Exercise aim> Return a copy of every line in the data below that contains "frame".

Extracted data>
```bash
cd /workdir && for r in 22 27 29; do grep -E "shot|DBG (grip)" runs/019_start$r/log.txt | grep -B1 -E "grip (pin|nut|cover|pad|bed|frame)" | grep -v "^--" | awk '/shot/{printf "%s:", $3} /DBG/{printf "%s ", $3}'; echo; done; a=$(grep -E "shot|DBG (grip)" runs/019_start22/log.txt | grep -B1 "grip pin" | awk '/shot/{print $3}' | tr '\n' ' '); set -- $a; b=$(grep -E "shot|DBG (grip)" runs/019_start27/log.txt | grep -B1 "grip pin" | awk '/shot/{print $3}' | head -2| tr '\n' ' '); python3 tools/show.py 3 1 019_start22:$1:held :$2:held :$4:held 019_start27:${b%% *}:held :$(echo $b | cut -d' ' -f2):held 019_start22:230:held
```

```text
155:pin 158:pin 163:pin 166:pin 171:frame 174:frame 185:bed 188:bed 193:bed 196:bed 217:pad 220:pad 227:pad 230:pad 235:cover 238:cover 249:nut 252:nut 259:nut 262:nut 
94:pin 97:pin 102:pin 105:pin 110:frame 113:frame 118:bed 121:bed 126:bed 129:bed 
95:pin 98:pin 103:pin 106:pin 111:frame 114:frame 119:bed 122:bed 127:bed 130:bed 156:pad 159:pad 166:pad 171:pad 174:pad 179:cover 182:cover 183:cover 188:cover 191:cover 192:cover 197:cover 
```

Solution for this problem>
cd /workdir && for r in 22 27 29; do grep -E "shot|DBG (grip)" runs/019_start$r/log.txt | grep -B1 -E "grip (pin|nut|cover|pad|bed|frame)" | grep -v "^--" | awk '/shot/{printf "%s:", $3} /DBG/{printf "%s ", $3}'; echo; done; a=$(grep -E "shot|DBG (grip)" runs/019_start22/log.txt | grep -B1 "grip pin" | awk '/shot/{print $3}' | tr '\n' ' '); set -- $a; b=$(grep -E "shot|DBG (grip)" runs/019_start27/log.txt | grep -B1 "grip pin" | awk '/shot/{print $3}' | head -2| tr '\n' ' '); python3 tools/show.py 3 1 019_start22:$1:held :$2:held :$4:held 019_start27:${b%% *}:held :$(echo $b | cut -d' ' -f2):held 019_start22:230:held
155:pin 158:pin 163:pin 166:pin 171:frame 174:frame 185:bed 188:bed 193:bed 196:bed 217:pad 220:pad 227:pad 230:pad 235:cover 238:cover 249:nut 252:nut 259:nut 262:nut 
94:pin 97:pin 102:pin 105:pin 110:frame 113:frame 118:bed 121:bed 126:bed 129:bed 
95:pin 98:pin 103:pin 106:pin 111:frame 114:frame 119:bed 122:bed 127:bed 130:bed 156:pad 159:pad 166:pad 171:pad 174:pad 179:cover 182:cover 183:cover 188:cover 191:cover 192:cover 197:cover 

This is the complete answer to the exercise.